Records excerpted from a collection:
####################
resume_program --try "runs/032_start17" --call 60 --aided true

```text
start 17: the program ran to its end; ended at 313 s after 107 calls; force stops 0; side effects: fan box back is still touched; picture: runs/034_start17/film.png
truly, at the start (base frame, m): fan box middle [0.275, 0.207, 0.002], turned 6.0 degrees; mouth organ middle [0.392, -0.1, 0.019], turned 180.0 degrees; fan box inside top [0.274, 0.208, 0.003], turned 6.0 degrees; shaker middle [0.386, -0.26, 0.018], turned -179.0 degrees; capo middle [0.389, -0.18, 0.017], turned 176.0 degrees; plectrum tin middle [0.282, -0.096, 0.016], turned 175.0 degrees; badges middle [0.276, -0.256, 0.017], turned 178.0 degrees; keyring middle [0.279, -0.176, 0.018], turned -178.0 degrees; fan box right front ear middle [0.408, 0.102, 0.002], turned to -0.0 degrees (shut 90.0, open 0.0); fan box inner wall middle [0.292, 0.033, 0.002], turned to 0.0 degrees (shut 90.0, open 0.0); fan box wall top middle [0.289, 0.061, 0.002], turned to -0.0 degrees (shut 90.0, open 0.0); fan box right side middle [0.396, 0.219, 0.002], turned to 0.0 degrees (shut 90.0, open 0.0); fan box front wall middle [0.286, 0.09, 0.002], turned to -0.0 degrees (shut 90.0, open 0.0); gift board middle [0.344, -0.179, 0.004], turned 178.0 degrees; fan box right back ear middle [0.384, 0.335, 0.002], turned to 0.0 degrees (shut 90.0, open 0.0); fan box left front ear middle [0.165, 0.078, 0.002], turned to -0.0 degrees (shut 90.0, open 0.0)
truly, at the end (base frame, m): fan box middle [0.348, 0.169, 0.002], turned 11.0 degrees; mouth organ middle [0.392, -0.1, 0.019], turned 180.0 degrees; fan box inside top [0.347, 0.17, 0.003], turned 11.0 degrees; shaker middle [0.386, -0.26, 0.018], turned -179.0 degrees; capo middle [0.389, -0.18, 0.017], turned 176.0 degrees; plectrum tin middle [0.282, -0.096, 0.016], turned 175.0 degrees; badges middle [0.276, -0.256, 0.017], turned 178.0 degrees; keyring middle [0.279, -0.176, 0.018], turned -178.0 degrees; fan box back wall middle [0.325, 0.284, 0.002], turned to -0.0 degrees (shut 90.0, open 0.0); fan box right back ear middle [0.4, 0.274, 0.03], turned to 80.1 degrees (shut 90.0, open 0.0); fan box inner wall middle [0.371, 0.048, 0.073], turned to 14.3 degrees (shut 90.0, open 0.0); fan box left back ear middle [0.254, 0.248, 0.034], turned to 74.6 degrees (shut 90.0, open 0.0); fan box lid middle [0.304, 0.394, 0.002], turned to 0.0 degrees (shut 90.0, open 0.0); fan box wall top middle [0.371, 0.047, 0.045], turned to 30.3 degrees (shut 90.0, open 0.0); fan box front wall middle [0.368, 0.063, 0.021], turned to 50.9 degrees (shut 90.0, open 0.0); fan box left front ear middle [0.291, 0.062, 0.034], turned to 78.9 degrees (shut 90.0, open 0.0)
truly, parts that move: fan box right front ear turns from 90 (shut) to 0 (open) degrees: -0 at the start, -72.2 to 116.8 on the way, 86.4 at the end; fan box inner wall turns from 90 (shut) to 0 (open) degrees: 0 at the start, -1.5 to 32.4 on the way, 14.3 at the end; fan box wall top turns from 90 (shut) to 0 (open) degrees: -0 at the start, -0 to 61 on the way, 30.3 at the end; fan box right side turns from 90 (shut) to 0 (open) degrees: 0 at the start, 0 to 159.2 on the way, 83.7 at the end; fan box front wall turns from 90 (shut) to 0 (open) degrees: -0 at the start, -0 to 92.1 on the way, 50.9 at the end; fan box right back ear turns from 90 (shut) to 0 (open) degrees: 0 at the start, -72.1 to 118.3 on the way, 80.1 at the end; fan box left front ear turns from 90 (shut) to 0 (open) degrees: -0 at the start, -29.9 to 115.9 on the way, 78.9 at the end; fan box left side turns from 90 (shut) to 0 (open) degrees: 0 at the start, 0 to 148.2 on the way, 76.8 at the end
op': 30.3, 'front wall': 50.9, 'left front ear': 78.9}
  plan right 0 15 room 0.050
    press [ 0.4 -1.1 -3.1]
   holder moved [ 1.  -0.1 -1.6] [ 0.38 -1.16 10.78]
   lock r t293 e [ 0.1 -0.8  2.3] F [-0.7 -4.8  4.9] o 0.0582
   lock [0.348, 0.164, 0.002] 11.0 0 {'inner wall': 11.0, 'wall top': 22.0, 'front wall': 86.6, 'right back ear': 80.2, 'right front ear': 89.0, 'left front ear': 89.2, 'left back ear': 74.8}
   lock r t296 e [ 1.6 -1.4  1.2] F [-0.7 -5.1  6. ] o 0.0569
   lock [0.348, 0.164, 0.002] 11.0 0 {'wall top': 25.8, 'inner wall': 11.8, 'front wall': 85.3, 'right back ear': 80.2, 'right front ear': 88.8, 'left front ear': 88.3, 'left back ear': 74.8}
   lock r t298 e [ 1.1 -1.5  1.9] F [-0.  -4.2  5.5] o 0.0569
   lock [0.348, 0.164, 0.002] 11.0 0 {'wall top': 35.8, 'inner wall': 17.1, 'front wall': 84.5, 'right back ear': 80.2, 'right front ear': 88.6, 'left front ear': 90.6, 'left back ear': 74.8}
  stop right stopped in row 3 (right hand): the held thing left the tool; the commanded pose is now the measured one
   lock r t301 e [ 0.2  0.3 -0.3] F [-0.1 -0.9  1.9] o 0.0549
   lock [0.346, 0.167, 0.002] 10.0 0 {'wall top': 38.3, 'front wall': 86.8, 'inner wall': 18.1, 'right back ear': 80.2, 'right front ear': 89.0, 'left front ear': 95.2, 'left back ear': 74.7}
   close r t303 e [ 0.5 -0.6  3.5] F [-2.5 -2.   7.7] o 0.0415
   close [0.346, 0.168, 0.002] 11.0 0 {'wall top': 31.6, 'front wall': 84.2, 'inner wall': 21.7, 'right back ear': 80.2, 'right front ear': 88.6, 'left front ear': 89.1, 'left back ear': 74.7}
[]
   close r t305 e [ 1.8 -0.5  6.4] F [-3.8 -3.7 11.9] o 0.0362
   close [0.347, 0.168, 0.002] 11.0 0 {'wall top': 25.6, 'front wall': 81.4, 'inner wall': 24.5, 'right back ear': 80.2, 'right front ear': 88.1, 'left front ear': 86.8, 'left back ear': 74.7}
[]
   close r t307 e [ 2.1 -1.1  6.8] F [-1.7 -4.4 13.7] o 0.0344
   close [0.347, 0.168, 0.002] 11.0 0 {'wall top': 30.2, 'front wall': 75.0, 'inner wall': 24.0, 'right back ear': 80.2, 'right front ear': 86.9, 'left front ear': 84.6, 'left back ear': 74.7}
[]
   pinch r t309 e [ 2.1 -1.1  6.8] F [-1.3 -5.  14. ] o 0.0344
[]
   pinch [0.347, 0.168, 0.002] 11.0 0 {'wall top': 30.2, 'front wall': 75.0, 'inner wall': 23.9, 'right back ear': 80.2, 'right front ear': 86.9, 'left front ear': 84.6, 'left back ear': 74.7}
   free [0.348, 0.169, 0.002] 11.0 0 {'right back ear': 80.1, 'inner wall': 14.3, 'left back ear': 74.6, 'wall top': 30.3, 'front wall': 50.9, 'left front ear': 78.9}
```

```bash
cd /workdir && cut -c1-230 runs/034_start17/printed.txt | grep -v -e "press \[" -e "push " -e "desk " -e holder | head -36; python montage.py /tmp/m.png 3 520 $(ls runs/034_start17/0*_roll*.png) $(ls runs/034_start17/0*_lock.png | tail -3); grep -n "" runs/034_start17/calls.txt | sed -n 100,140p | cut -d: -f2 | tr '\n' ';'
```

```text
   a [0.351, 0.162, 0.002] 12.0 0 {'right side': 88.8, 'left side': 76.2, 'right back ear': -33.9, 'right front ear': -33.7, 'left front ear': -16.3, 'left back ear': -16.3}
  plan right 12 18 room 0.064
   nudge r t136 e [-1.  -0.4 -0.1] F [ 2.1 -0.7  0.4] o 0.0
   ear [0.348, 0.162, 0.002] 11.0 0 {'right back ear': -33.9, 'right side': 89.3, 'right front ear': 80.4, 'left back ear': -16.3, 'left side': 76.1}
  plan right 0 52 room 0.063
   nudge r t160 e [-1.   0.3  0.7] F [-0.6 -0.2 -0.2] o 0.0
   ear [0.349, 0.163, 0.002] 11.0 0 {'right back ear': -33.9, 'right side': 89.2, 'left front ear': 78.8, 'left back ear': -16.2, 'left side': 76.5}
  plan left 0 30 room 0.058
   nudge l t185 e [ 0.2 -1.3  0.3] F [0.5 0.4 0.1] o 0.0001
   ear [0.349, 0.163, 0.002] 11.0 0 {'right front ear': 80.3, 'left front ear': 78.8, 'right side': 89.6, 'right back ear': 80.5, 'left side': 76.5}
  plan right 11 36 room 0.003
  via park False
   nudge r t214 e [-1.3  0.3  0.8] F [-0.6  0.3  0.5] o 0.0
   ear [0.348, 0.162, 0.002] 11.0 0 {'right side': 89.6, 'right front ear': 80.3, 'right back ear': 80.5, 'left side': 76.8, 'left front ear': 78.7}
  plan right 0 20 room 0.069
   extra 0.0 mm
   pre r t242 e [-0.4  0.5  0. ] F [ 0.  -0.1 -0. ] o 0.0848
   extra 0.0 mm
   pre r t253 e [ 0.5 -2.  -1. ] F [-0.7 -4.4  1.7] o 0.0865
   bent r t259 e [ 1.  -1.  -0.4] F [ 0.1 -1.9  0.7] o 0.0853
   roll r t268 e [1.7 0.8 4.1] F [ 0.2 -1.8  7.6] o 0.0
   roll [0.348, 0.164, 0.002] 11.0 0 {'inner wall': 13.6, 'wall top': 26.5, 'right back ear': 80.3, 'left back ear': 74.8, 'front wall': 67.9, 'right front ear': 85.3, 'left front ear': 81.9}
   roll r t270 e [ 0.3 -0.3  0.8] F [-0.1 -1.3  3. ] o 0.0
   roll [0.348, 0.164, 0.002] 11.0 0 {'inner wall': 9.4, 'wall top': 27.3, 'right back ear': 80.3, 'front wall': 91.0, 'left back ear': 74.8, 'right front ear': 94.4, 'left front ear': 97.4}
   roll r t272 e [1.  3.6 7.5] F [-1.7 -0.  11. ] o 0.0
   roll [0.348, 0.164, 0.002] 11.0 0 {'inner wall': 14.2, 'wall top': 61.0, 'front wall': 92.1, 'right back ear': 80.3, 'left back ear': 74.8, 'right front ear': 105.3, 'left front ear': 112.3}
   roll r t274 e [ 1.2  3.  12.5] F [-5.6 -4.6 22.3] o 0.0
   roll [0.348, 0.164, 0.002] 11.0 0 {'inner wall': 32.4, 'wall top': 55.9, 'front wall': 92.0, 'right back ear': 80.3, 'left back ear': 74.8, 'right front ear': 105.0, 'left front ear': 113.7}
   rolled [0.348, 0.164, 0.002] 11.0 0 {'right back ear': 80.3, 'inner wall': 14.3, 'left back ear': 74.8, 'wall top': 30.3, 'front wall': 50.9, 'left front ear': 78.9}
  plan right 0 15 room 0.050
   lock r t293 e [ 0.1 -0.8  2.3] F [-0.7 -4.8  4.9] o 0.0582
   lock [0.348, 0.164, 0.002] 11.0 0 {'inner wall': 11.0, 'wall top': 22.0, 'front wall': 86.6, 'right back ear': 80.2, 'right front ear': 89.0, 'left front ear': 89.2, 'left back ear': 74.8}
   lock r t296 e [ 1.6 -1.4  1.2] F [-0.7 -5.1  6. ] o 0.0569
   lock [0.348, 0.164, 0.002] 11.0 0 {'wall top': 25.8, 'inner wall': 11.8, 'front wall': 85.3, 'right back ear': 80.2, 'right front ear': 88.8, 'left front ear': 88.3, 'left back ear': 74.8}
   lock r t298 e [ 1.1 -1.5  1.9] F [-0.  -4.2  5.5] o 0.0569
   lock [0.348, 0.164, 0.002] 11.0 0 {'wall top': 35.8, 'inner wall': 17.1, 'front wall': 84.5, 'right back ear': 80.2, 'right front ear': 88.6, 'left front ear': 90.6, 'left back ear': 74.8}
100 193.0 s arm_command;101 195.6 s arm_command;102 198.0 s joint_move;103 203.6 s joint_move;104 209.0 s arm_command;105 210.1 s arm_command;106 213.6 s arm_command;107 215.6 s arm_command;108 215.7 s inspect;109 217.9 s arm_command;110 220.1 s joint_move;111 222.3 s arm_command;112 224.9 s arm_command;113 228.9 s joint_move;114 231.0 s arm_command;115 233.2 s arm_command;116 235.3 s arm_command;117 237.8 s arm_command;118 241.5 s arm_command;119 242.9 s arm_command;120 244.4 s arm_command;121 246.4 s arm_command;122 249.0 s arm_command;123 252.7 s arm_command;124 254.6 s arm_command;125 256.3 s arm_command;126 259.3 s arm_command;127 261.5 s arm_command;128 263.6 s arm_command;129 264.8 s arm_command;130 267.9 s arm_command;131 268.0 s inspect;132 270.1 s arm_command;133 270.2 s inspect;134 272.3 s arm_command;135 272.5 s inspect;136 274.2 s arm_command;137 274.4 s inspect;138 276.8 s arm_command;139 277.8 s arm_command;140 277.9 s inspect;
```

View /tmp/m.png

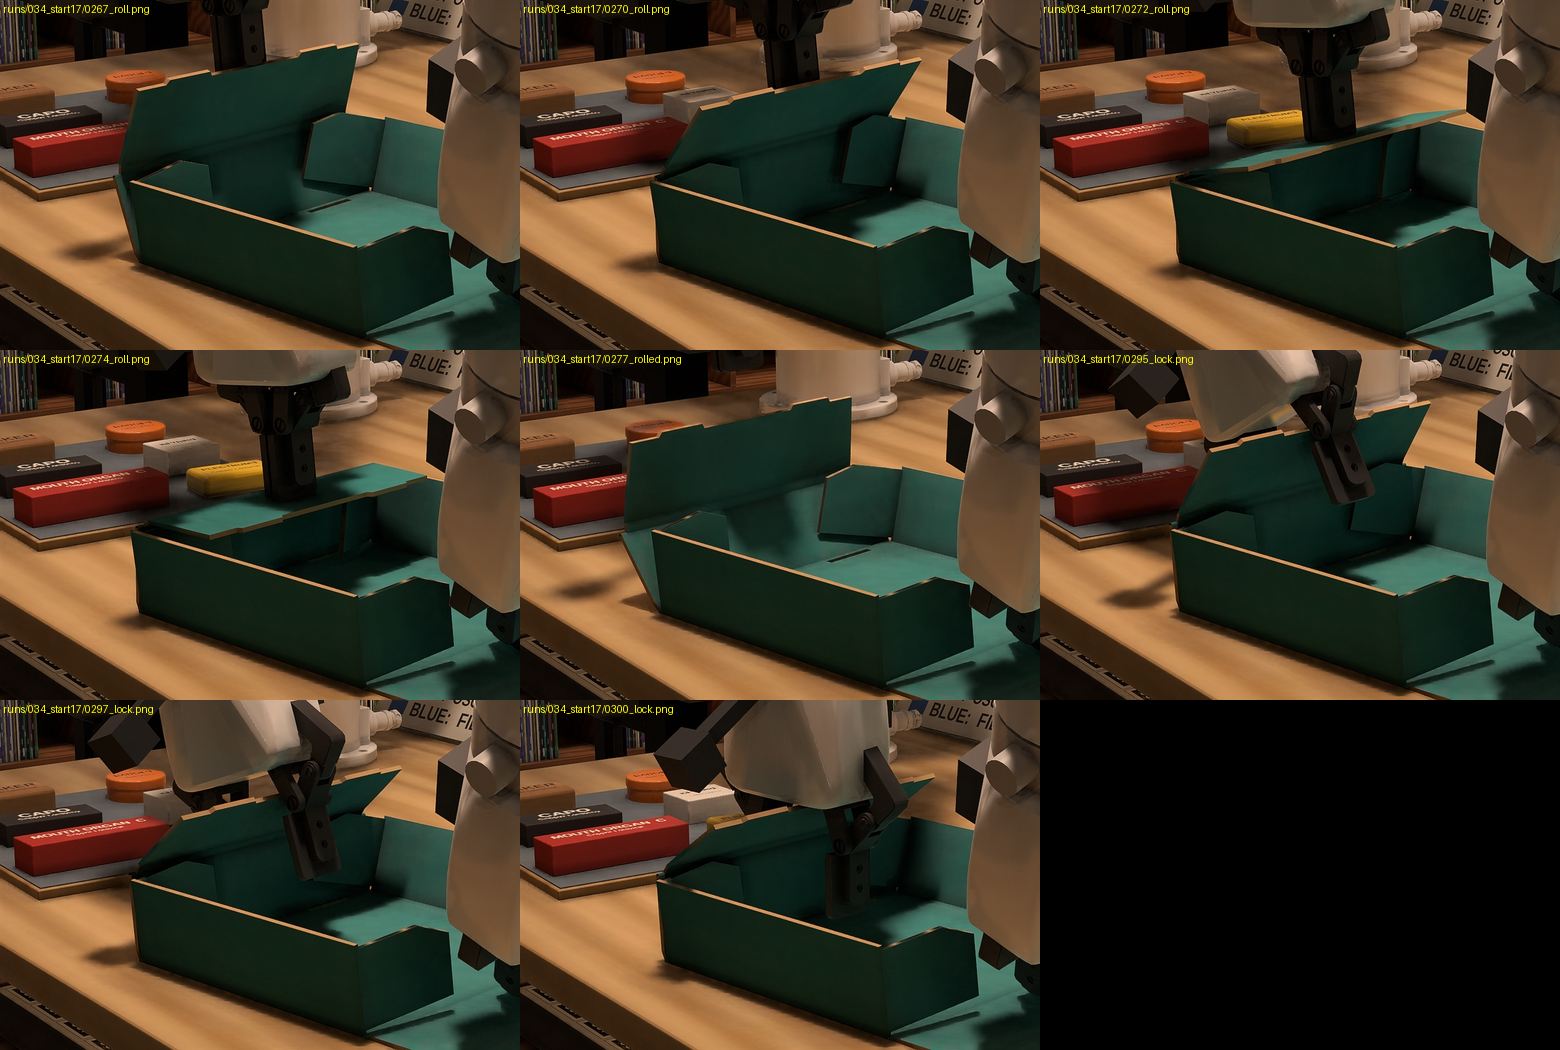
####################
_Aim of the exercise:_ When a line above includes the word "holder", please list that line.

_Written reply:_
   holder moved [ 1.  -0.1 -1.6] [ 0.38 -1.16 10.78]
cd /workdir && cut -c1-230 runs/034_start17/printed.txt | grep -v -e "press \[" -e "push " -e "desk " -e holder | head -36; python montage.py /tmp/m.png 3 520 $(ls runs/034_start17/0*_roll*.png) $(ls runs/034_start17/0*_lock.png | tail -3); grep -n "" runs/034_start17/calls.txt | sed -n 100,140p | cut -d: -f2 | tr '\n' ';'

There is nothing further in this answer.